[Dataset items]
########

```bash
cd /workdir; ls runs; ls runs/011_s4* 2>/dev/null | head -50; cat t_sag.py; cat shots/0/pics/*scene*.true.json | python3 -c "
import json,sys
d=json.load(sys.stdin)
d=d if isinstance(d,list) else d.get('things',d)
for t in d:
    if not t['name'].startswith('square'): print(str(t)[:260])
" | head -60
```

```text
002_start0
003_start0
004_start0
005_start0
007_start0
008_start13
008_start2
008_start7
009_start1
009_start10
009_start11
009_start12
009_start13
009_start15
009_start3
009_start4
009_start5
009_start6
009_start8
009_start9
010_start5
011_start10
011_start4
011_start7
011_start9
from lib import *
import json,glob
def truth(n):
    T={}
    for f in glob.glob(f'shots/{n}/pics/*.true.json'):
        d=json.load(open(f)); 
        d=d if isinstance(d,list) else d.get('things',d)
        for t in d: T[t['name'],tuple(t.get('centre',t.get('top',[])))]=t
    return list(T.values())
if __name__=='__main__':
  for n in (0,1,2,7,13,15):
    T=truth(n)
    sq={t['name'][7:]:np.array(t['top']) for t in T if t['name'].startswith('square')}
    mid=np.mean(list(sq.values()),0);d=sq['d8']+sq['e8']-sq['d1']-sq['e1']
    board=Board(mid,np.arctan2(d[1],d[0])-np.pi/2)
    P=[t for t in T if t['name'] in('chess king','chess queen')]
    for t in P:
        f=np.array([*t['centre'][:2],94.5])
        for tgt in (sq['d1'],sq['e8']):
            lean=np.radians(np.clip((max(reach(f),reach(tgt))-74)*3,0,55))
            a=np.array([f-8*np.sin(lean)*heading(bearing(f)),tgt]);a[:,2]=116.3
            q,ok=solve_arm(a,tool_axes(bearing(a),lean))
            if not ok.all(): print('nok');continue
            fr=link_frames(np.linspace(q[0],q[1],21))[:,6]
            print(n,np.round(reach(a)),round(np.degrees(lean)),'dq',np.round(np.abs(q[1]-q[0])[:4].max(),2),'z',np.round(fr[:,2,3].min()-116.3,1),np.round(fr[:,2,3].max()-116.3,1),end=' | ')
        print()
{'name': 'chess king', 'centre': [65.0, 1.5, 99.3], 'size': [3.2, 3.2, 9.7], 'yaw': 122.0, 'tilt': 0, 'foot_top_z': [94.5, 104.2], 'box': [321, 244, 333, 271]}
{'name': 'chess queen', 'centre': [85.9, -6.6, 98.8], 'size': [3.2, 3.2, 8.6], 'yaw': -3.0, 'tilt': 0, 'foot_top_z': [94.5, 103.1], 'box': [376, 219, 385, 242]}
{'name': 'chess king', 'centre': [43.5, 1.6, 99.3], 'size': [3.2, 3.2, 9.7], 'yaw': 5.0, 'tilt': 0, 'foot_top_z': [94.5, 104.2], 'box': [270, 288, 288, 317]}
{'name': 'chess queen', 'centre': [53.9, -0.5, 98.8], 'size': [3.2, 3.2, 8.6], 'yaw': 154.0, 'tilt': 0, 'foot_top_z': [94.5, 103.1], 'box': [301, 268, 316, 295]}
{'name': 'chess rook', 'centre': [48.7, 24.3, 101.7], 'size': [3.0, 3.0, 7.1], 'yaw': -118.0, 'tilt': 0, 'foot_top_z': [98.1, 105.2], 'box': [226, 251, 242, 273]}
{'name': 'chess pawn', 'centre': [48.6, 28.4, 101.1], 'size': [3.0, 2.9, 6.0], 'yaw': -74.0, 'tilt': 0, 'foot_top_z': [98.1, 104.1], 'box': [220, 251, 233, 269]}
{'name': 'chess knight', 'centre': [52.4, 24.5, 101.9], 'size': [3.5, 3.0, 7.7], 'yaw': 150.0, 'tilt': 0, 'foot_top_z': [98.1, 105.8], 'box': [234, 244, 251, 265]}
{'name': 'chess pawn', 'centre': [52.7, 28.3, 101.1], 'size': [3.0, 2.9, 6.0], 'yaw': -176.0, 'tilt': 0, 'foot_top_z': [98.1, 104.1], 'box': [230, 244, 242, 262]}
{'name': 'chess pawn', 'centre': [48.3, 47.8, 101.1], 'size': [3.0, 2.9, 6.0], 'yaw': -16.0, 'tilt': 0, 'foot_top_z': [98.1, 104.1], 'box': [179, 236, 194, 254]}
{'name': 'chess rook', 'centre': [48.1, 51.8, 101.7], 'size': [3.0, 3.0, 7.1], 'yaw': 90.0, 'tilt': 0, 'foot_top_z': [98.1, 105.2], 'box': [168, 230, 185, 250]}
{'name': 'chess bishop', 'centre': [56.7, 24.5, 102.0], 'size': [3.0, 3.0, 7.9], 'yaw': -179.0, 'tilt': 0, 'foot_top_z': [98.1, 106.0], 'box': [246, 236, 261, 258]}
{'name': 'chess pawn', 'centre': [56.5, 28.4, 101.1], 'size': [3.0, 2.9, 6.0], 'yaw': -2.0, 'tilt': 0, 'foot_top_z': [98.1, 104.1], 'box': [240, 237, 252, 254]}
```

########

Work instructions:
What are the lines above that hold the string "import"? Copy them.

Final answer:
import json,sys
from lib import *
import json,glob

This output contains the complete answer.